9 Finished Composite

9 Finished Composite

Now, some of the stars may not seem very bright. This is easily remedied with luminosity masks ( A blog post will be posted in the future on how I use these techniques) Congratulations! You’ve done the impossible.

.10 Final image with stars brightened and my post processing applied

.10 Final image with stars brightened and my post processing applied

Conclusion and Final Thoughts

The process for this shot is pretty complicated. The most important things to remember:

  1. Make sure your weather conditions are perfect. If you can’t get a day with 0% cloud cover, you must make sure that the moon is new or in a crescent phase.

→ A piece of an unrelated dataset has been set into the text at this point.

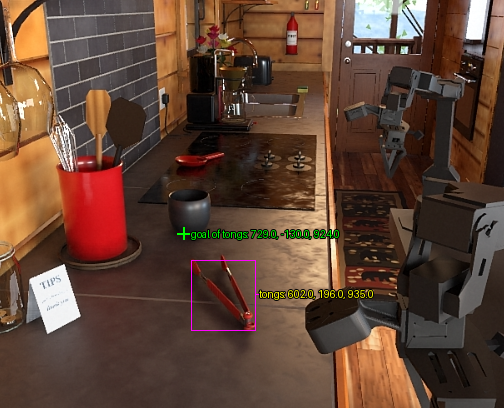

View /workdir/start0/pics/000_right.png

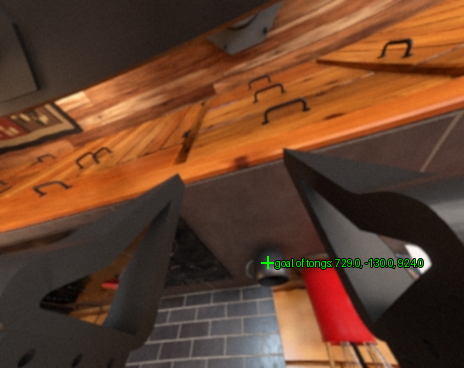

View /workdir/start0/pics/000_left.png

  2. Get the blue hour shot in. It’s impossible to have both the stars exposed and the city exposed properly. You must composite it. (There might be a way to do it without the composite but at this moment, I haven’t figured it out. The outcome of compositing vs not compositing would be the same either way because you’re using the stars on location.)

  3. Make sure your camera is STILL. You don’t want to try to auto align 2000 frames and export them out in Photoshop. Your computer will not be able to handle that even if they are in jpg format. Employ your bag as a counterweight to guarantee your tripod won’ t fall over.

Once you get the shots, you can mess up as many times in post as you want until you get that perfect shot. To recap post processing

  • Load all jpg star files into StarStax and start with the lighten blend to see how many stars you can see

  • Composite in the blue hour shot to make sure the concept works.

  • Use a black brush in your default photo app and go frame by frame in your star shots with a black brush to paint out any plane trails

  • Load the cleaned images into StarStax with a gap filling blend mode to fill any gaps in the trails (the second the shutter closes before your camera takes another shot in continuous mode)

  • Composite that shot into the blue hour shot and use masks and brushes (or pen) to paint away the foreground

  • Use the match color option to match the color of your foreground to your stacked shot or vice versa

  • Follow normal post- processing workflow.

For this one shot, you will invest a lot of time. You might give up half way through the shoot but you must have faith that the finished shot will be fine. I wanted to bail so many times during the shoot, but I pushed myself to stay and it was completely worth it. Do not attempt this shot if you are relatively new to post – processing or photography in general. The techniques used are quite advanced to get the desired outcome. Learn the basics and then come back to this guide. Go ahead and wow your friends

 

Commentary on this shot:

“Shoot for the Stars”

As with all my shots, I always want a foreground, mid ground transition, and background. Scouting, I found this beautiful composition with 2 boats. The water was also calm, so the reflection was almost a mirror image. In the final image, I deleted one of the boats and had only one boat in the center of the frame. I think one subject in the foreground is infinitely more powerful than 2 boats especially when looking at the night sky. The one subject in the middle of the frame helps to convey the loneliness and isolation against the vast night sky, even if the scene is in the city. There’s something to be said about the contrast of one (especially one placed in the center) vs many. For the background, I did a little crop so the Prudential and 1 Dalton could be in the middle of the shot. The reflections and the water act as a great transitioning midground and the reflections act like leading lines from the boat to the skyline as well as introduce more colors.